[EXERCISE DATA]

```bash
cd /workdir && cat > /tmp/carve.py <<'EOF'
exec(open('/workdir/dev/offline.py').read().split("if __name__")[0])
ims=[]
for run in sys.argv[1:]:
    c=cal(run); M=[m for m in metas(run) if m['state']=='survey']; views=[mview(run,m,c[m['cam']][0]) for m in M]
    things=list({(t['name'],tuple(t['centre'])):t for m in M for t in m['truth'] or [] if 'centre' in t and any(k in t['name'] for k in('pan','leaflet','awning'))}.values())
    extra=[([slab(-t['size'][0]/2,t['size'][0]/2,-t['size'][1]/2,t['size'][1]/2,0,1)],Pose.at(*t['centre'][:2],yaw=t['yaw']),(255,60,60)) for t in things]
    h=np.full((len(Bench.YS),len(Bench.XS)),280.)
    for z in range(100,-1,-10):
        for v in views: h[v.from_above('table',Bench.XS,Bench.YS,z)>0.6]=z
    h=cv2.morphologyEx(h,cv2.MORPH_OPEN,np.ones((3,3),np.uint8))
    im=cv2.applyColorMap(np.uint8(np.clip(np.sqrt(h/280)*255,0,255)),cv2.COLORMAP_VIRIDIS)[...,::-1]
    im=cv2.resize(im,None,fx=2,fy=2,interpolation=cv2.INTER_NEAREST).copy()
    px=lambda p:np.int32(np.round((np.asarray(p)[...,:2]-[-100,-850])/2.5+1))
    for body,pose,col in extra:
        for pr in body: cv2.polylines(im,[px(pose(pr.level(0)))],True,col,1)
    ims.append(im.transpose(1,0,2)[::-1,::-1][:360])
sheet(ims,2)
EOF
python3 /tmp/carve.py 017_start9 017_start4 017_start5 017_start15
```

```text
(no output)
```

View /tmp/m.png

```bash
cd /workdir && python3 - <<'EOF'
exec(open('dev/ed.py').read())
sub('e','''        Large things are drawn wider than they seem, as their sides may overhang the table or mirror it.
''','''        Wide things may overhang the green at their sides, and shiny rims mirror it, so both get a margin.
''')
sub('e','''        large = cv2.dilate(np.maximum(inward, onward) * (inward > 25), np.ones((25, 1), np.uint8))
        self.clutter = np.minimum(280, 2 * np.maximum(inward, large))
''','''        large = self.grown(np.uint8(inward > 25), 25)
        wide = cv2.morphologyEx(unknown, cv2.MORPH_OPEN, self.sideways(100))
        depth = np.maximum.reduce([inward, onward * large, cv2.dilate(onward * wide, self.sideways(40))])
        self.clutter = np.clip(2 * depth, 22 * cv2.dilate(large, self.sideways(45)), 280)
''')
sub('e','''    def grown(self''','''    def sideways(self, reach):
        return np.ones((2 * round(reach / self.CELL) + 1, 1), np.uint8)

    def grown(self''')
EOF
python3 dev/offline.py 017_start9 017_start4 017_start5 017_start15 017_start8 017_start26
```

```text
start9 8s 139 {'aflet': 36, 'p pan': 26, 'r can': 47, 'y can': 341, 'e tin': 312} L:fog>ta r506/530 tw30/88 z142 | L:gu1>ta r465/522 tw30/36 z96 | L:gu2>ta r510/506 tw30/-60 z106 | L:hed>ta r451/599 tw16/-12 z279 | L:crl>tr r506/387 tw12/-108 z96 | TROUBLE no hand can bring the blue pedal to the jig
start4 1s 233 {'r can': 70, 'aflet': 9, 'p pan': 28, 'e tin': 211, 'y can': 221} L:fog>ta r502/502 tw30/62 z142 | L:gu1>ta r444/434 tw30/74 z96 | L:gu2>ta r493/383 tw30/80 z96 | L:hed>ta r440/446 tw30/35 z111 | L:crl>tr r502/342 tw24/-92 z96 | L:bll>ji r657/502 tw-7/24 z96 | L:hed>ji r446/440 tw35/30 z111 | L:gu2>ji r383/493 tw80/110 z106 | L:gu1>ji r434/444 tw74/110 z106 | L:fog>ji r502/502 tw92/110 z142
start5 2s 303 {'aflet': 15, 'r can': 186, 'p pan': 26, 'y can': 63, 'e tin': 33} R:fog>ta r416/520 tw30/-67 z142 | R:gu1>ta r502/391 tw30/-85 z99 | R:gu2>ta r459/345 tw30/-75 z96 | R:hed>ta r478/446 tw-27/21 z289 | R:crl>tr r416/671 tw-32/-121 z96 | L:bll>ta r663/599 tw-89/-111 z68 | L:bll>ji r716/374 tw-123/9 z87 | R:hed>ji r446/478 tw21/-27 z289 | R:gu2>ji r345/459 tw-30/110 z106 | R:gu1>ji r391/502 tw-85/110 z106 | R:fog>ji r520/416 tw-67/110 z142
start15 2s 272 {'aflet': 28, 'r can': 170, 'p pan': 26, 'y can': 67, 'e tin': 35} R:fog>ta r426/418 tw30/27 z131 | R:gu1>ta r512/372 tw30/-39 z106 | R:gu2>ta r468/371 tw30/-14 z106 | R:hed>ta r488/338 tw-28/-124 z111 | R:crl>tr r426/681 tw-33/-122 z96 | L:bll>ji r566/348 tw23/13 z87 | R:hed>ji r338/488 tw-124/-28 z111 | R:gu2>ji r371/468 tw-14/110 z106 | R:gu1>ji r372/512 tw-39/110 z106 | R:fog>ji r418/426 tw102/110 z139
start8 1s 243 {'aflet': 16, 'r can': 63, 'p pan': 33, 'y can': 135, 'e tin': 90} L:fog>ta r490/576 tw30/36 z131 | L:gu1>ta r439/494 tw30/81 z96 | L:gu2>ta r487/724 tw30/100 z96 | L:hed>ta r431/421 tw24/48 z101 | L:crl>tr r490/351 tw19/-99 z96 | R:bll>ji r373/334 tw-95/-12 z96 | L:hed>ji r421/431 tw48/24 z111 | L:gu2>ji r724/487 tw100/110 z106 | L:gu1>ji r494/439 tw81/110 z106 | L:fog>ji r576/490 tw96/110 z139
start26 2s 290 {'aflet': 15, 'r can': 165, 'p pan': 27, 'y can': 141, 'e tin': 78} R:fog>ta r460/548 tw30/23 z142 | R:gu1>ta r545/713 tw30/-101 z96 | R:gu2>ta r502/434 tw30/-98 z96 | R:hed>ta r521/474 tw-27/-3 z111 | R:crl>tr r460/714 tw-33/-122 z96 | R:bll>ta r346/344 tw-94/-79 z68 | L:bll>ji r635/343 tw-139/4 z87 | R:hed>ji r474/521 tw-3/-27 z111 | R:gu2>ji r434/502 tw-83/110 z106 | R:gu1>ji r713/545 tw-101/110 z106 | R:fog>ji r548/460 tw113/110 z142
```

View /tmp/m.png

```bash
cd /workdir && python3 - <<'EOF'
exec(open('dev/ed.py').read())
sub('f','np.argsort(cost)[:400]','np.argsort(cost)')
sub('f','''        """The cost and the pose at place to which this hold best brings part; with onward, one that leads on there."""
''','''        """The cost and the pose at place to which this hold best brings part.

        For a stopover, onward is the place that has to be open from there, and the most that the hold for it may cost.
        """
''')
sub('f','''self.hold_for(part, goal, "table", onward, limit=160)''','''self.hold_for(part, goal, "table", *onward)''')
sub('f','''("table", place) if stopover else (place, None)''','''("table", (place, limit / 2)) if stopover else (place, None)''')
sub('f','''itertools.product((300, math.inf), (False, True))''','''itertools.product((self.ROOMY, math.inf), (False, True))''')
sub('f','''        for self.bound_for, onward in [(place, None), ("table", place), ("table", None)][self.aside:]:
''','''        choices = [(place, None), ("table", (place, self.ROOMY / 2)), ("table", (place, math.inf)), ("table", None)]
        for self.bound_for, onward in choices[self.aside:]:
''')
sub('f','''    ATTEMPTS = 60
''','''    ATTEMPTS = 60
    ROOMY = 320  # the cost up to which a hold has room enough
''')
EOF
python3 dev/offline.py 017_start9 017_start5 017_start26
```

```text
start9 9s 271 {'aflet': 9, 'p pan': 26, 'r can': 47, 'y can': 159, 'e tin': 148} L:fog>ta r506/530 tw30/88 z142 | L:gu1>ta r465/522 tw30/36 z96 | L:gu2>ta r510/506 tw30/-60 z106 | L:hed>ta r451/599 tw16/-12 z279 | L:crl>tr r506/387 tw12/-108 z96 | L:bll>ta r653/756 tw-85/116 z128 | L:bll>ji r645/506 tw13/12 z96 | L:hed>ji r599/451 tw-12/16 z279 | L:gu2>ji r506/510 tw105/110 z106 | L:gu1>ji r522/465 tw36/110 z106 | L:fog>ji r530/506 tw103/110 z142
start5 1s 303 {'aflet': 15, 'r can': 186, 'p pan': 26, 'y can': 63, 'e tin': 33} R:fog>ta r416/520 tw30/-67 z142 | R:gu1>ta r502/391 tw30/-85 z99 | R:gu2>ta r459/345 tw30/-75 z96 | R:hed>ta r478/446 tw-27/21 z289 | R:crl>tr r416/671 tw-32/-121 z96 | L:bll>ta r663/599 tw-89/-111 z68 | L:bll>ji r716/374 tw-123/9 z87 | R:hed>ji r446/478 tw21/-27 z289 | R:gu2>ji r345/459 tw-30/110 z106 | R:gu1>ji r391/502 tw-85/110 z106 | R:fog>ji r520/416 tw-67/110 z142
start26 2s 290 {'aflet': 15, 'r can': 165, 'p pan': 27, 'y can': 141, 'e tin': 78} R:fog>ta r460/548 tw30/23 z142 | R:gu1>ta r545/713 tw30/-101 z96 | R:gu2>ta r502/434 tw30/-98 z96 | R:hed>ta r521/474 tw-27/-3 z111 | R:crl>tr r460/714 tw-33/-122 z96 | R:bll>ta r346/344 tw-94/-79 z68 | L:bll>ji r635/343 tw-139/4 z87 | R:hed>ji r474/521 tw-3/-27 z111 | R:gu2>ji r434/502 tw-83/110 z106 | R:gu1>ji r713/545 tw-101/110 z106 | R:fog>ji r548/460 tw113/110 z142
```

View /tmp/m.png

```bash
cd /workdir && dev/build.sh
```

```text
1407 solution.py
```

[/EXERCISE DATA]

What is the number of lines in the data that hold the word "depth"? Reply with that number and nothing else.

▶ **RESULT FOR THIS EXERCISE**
2